Он вновь посмотрел на принцессу. Она неподвижно лежала на пышной постели, и лунная маска её лица была безмятежна, как у ещё не рождённого ребёнка. Волосы рассыпались вокруг, точно фата из жесткого чёрного кружева. Точёные белые руки раскинуты, словно она даже во сне тщетно пыталась его обнять.

Невеста. Богиня. Его принцесса. Тень, облачённая в белый саван. Мечта, погребённая в этой могиле. И только один человек мог вернуть её к жизни. Только один.

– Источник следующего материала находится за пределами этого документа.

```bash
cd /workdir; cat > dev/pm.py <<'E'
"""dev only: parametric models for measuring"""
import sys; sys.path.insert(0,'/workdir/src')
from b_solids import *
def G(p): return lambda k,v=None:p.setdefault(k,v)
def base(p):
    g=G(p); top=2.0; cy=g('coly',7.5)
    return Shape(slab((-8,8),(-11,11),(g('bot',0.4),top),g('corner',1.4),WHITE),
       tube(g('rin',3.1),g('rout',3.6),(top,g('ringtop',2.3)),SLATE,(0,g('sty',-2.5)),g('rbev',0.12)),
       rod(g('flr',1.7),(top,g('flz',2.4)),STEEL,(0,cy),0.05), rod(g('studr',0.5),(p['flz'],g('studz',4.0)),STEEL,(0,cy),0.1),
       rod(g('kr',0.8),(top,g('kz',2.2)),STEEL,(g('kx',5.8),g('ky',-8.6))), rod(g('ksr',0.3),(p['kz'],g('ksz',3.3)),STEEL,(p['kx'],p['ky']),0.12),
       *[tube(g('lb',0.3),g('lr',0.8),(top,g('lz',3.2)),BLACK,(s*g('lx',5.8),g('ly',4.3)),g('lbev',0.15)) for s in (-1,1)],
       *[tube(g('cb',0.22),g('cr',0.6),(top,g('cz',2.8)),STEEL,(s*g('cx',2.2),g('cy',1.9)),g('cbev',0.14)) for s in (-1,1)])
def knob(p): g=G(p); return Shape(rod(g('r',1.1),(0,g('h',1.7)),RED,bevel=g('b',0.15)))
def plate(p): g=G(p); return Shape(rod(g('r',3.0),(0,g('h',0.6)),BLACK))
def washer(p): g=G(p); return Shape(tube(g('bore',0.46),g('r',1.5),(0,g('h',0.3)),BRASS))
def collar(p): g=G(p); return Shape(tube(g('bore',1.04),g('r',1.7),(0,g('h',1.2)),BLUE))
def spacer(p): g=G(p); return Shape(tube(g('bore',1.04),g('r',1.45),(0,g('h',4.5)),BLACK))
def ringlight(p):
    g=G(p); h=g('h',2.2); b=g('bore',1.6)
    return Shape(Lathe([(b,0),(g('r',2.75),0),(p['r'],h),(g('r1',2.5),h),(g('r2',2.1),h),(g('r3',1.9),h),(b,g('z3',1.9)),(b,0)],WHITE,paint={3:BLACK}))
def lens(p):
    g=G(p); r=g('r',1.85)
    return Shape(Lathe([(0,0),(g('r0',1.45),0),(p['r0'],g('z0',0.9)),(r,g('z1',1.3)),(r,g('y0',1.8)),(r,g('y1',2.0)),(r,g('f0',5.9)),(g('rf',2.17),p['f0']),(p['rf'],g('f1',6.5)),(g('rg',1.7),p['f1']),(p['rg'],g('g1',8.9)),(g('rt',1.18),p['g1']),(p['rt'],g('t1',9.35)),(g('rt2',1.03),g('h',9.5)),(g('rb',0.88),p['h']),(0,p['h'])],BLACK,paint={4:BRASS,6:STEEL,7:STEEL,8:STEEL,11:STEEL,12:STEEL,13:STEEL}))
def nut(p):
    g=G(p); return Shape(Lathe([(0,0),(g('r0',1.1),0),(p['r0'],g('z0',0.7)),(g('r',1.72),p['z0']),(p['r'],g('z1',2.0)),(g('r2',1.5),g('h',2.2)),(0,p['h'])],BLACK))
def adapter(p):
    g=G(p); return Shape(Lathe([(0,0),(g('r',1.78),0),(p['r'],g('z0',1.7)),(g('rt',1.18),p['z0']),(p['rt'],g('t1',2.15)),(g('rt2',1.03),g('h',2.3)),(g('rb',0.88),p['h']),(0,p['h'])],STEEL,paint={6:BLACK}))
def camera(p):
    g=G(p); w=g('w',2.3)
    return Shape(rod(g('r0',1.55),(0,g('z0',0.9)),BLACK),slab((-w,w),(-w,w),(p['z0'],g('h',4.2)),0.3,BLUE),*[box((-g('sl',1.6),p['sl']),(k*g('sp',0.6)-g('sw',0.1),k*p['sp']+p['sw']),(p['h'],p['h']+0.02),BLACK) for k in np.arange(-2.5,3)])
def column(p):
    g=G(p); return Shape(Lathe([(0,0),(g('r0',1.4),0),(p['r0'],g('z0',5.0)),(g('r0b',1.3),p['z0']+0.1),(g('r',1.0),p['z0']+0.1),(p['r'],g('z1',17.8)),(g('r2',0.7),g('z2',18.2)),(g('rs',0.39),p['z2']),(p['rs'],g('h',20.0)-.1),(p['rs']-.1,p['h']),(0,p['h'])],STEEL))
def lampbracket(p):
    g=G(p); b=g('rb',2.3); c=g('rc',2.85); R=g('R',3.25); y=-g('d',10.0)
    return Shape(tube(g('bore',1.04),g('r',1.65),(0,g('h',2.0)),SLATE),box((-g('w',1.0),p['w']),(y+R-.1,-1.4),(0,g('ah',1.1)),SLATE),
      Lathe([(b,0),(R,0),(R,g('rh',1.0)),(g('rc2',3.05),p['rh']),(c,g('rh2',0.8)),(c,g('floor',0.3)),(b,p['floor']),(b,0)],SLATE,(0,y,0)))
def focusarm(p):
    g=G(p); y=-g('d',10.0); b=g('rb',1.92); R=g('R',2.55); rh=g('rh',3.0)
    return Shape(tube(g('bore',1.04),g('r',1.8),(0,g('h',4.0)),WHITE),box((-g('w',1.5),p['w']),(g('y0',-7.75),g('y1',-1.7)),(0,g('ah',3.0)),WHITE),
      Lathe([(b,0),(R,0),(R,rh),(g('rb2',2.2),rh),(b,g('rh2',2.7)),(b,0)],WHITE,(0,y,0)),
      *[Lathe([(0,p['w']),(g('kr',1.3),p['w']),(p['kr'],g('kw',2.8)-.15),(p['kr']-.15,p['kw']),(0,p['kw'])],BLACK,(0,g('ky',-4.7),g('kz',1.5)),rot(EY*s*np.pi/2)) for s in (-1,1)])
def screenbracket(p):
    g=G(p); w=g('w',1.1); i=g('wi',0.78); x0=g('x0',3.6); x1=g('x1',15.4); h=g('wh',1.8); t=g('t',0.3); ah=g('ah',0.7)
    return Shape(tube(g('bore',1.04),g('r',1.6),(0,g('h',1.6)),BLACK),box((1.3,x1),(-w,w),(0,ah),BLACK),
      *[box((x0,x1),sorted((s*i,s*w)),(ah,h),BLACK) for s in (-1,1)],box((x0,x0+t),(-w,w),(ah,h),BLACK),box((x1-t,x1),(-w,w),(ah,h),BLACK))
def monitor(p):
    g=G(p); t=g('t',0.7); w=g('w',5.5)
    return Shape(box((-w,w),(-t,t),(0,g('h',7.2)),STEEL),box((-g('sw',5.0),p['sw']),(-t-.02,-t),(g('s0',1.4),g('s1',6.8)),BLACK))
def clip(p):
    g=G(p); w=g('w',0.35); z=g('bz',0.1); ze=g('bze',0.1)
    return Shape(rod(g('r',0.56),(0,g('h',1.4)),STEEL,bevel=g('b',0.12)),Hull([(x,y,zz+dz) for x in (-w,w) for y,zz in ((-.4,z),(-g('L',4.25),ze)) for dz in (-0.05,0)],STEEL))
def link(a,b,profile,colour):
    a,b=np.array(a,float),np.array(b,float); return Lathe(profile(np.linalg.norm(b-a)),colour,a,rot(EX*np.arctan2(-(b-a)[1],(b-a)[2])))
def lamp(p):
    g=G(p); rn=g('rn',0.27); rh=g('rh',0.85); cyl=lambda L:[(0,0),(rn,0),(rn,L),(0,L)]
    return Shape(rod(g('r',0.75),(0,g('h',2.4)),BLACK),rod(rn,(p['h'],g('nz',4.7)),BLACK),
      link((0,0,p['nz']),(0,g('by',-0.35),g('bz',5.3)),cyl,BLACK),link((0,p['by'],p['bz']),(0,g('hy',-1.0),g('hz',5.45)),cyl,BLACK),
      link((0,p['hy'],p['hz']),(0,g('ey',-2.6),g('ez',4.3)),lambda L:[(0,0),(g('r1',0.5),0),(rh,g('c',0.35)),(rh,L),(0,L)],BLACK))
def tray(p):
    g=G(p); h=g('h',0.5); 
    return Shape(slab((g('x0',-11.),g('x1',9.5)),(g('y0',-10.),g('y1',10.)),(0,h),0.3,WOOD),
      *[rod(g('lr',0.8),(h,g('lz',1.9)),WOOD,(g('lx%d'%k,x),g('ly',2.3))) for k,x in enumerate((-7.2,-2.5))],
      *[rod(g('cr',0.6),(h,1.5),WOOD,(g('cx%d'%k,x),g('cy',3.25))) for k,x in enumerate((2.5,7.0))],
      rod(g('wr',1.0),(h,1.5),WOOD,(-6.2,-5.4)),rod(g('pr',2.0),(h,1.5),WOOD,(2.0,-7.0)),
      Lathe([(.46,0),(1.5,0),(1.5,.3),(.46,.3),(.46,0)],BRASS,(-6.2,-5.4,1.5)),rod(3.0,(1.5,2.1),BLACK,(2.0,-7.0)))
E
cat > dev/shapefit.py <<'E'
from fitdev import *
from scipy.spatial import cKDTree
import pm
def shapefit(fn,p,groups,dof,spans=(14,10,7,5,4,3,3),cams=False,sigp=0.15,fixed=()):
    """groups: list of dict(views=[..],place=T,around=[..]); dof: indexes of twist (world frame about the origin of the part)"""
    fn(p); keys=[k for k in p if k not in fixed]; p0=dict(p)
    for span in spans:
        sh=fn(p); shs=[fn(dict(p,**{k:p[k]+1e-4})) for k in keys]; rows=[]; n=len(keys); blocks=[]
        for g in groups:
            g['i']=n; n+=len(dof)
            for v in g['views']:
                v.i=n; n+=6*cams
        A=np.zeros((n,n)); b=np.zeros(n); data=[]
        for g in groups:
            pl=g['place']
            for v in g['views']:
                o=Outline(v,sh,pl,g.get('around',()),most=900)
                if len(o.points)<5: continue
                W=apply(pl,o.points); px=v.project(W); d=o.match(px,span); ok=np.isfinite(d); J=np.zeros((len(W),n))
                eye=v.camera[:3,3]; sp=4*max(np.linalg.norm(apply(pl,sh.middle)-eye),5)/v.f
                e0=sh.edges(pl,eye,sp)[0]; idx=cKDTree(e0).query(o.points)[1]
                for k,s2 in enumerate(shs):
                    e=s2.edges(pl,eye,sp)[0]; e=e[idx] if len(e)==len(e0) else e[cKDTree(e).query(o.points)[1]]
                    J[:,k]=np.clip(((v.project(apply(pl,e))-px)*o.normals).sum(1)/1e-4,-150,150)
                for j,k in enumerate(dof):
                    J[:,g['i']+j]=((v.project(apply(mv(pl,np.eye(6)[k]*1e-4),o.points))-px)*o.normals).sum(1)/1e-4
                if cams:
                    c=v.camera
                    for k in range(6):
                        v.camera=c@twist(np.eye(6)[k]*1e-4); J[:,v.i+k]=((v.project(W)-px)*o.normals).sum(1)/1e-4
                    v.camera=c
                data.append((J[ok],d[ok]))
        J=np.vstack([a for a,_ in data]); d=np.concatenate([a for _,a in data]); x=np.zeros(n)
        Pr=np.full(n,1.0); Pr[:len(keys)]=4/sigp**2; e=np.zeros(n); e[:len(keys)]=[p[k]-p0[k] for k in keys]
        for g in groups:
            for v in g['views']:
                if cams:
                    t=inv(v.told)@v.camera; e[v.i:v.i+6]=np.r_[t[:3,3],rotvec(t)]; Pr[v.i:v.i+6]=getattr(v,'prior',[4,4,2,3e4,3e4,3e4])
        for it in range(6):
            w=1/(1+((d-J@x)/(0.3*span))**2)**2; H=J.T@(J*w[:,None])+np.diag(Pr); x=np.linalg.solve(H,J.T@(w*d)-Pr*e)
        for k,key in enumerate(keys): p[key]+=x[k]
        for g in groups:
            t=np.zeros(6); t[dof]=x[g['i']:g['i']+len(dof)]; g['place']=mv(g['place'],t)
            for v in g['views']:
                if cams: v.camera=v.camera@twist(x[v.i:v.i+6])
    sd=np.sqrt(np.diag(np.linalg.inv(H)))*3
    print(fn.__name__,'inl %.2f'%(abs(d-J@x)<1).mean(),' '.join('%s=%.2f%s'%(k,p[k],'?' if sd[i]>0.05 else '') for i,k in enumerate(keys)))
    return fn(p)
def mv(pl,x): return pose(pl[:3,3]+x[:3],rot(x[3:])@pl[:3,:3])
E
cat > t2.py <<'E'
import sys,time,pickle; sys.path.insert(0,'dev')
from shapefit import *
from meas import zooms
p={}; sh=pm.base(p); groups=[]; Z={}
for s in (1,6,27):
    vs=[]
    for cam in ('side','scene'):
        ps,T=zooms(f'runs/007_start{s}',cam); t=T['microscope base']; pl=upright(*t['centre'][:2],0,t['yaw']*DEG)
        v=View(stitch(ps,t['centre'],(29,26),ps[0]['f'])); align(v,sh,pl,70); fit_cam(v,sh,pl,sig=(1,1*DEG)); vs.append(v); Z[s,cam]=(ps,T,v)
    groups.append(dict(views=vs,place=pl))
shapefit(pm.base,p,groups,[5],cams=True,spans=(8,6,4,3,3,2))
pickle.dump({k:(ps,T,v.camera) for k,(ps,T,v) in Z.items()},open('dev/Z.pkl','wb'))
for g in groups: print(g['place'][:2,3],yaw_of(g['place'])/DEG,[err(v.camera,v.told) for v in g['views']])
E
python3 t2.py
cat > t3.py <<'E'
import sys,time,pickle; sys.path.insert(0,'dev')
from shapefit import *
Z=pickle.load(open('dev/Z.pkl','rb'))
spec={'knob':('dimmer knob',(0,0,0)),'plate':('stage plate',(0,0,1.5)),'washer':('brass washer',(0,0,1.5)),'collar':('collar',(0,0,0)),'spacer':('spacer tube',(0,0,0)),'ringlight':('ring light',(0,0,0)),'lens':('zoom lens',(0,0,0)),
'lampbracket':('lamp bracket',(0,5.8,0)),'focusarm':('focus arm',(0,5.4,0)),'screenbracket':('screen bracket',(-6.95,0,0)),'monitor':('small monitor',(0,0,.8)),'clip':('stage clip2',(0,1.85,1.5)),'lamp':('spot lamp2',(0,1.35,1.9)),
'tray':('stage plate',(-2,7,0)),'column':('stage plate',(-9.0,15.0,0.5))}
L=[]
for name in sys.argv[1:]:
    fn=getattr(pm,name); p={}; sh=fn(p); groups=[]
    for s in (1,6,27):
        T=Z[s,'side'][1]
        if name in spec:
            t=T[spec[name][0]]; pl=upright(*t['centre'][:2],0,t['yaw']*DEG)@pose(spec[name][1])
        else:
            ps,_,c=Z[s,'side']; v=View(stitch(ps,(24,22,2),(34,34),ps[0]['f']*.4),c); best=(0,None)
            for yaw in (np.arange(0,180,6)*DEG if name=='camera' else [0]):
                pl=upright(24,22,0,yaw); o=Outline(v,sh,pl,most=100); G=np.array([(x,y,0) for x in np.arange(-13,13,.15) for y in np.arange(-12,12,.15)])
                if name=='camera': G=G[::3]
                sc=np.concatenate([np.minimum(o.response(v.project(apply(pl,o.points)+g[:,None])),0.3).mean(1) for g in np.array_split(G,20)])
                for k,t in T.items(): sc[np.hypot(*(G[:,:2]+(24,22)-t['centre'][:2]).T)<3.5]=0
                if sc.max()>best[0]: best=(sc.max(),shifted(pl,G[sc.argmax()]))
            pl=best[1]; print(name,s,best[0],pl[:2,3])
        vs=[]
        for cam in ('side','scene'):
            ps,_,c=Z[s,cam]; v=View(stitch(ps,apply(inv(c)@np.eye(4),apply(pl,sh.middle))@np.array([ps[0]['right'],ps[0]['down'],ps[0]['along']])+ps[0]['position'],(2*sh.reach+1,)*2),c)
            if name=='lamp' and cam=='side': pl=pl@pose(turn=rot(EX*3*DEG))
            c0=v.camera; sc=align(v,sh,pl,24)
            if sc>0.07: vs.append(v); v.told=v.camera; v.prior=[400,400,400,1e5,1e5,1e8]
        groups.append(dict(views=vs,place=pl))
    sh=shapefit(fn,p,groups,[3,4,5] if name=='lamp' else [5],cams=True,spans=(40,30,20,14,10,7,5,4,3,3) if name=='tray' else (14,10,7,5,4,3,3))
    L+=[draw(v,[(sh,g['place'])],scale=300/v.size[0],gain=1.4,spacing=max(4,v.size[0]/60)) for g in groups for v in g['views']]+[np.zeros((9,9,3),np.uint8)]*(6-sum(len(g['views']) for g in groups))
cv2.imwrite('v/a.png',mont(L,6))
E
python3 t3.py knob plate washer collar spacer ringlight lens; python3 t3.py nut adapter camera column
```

Он склонился над ней и ощутил холодную гладкость её неподвижного тела. Бёлый цветок, закованный в лёд и жаждущий жара его неуверенных губ.

Он поцеловал её.

Губы его коснулись далёких звёзд и тут же сгорели дотла. Не было губ, не было тела. Только она и её лицо — так близко и так далеко…

Она распахнула глаза. В них отразился давно догоревший огонь заката.

Белизна её рук сомкнулась несокрушимым кольцом; она притянула его к себе. Он упал на неё, и в тот же момент зубы принцессы вошли в его шею.


….Ниже и ниже… глубже и глубже… всё горячее и горячее…

Алый поток разрастался и расцветал, опускаясь вниз по бледно-голубой атласной мягкости её округлого трепещущего горла…

Принц нисходил в мёртвое тело принцессы, точно багровый туман в ледяное ущелье. Словно мерцающий алый шёлк, неумолимо струящийся вниз по могильному белому мрамору…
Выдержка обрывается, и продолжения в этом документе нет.